10.Battaglia di Pidna.
Il 4 settembre, secondo il calendario romano, o secondo il calendario giuliano il 22 Luglio 586=168 – un'eclissi di luna che un dotto ufficiale romano predisse all'esercito, perchè non vi scorgesse un cattivo pronostico, permette qui di stabilire con precisione la data – allorchè nell'abbeverare i cavalli, verso mezzogiorno, gli avamposti vennero casualmente alle prese, dalle due parti fu deciso di cominciare tosto la battaglia, che era già fissata per il giorno seguente.
Senza elmo e senza corazza, il canuto generale dei Romani, percorrendo le file, ordinò egli stesso i suoi soldati. Erano appena pronti, che la terribile falange si precipitò contro di essi; il duce stesso, che pure aveva assistito a parecchi scontri, confessò, in seguito, che a quell'urto aveva tremato.
L'avanguardia dei Romani fu dispersa; fu rovesciata e quasi distrutta una coorte di Peligni; le legioni stesse retrocessero in fretta sino ad una collina vicinissima al campo. Qui la fortuna cambiò.
Il terreno disuguale e la foga dell'inseguimento avevano allentati i ranghi della falange; i Romani, suddivisi in coorti, penetrarono fra uno spazio e l'altro di essa, assalirono il nemico di fianco ed alle spalle, e siccome la cavalleria macedone, che sola avrebbe ancora potuto recare qualche aiuto, stette, sulle prime, inerte spettatrice di quanto avveniva, e poi prese in massa la fuga con a capo il re, così in meno di un'ora le sorti della Macedonia furono decise. I tremila uomini scelti della falange si lasciarono tagliare a pezzi fino all'ultimo, quasi che la falange, che qui combattè la sua ultima grande battaglia, volesse trovare presso Pidna la sua sepoltura.
La sconfitta fu terribile: 20.000 Macedoni caddero sul campo di battaglia, 11.000 furono fatti prigionieri. La guerra era finita quindici giorni dopo che Paolo aveva assunto il comando supremo; in due giorni si sottomise tutta la Macedonia.
Il re, seguìto da pochi fedeli, fuggì in Samotracia col suo tesoro, che contava ancora 6000 talenti (circa L. 38 milioni). Senonchè, avendo egli ucciso persino uno dei pochi che l'accompagnavano, certo Evandro da Creta, il quale, come promotore dell'attentato contro Eumene, doveva scolparsene innanzi a Roma, lo abbandonarono anche i paggi e gli ultimi compagni.
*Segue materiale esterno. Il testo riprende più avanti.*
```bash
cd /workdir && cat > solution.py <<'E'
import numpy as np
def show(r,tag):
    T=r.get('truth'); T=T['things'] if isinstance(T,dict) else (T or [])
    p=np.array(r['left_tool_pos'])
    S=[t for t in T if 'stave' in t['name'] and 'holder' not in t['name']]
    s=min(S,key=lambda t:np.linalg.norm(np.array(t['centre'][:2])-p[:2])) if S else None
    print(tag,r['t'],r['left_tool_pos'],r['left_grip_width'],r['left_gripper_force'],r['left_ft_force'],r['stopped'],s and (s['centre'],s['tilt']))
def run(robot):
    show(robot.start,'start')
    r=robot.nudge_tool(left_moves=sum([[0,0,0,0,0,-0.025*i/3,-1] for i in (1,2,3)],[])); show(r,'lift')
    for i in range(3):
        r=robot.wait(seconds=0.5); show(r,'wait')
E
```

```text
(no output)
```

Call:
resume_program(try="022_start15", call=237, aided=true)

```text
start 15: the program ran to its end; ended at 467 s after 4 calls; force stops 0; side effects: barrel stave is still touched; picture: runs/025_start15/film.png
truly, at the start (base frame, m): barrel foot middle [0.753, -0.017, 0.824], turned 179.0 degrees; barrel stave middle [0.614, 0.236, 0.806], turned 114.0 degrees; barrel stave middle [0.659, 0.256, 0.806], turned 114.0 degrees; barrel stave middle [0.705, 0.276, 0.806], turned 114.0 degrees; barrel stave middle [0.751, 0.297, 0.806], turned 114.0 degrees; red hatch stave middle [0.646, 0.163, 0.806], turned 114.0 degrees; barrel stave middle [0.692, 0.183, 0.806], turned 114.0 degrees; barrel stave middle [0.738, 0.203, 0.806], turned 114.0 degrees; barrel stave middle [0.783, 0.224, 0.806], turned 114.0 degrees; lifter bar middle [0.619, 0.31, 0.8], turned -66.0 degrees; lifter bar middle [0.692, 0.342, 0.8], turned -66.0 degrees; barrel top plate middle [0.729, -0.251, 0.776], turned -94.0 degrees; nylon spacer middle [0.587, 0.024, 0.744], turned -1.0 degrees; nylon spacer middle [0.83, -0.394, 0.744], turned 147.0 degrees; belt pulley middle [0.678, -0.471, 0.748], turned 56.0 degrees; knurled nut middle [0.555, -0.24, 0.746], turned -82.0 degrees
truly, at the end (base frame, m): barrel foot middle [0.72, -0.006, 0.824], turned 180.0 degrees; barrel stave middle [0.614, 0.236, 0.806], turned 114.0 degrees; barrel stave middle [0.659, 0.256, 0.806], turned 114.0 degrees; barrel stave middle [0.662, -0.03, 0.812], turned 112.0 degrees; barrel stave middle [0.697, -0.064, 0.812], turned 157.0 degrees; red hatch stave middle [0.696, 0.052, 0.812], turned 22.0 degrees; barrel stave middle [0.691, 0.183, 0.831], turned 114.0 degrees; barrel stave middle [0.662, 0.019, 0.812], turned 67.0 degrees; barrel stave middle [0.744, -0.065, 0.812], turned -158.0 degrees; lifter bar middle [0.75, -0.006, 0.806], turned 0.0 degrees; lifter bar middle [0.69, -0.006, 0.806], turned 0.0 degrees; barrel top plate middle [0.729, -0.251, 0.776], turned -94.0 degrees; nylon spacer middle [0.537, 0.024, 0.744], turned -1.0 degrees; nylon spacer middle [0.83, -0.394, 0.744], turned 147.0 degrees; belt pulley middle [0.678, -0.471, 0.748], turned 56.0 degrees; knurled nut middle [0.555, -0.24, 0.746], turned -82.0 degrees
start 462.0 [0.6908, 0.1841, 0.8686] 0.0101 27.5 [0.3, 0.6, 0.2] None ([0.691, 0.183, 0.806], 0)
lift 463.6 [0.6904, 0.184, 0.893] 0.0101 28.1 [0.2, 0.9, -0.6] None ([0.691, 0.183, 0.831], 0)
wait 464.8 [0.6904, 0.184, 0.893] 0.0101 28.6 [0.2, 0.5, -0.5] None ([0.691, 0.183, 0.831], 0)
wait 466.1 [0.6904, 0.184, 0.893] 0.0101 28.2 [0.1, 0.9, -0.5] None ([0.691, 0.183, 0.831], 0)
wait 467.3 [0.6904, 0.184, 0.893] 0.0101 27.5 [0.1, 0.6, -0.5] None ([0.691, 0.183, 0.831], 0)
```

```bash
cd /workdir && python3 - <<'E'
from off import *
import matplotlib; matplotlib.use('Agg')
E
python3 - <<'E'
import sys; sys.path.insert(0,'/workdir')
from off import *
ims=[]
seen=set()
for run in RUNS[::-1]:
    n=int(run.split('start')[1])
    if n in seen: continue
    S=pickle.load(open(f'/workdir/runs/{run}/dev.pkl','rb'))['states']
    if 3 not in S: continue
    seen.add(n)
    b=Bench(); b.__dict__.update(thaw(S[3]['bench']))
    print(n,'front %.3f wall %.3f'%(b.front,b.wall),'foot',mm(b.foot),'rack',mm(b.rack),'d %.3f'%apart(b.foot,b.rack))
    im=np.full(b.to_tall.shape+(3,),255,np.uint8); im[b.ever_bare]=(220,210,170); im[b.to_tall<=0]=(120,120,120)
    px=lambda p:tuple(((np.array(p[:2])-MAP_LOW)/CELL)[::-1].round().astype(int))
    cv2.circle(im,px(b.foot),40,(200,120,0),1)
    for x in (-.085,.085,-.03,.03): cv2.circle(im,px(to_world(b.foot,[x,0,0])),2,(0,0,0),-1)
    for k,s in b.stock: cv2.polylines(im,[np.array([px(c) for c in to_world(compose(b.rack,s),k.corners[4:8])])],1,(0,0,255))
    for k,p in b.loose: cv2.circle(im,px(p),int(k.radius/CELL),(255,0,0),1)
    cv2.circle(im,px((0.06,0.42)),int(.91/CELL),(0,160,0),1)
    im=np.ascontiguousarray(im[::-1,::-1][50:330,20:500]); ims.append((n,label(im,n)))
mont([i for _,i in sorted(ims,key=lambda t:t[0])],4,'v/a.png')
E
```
Per un istante egli sperò che il diritto d'asilo lo avrebbe salvato, ma ben presto comprese che si era attaccato ad un fuscello di paglia.
Un tentativo di fuga presso Coti gli andò fallito. Allora scrisse al console, ma la sua lettera non fu accettata perchè si qualificava re. Perseo comprese allora quale doveva essere la sua sorte, e, pusillanime e piangente, si arrese coi figli e coi tesori alla discrezione dei Romani destando disgusto persino nel vincitori.
Il console con severa gioia, e riflettendo più alla mobilità della fortuna che al presente suo successo, accolse il più nobile prigioniero che un generale romano avesse mai avuto da condurre a Roma.
Perseo, prigioniero di stato, morì pochi anni dopo in Alba Fucense[4]. Suo figlio visse nella stessa città come scrivano.
Così finì il regno d'Alessandro il grande, che aveva soggiogato ed ellennizzato l'oriente, 144 anni dopo la morte del suo fondatore.
Affinchè dopo la tragedia non mancasse la farsa, fu contemporaneamente incominciata, ed entro trenta giorni ultimata, dal pretore Lucio Anicio la guerra contro Genzio «re» dell'Illiria; presa la sua flotta di pirati ed espugnata Scodra sua capitale; i due re, l'erede del grande Alessandro e quello di Pleurato, entrarono prigionieri in Roma l'uno accanto all'altro.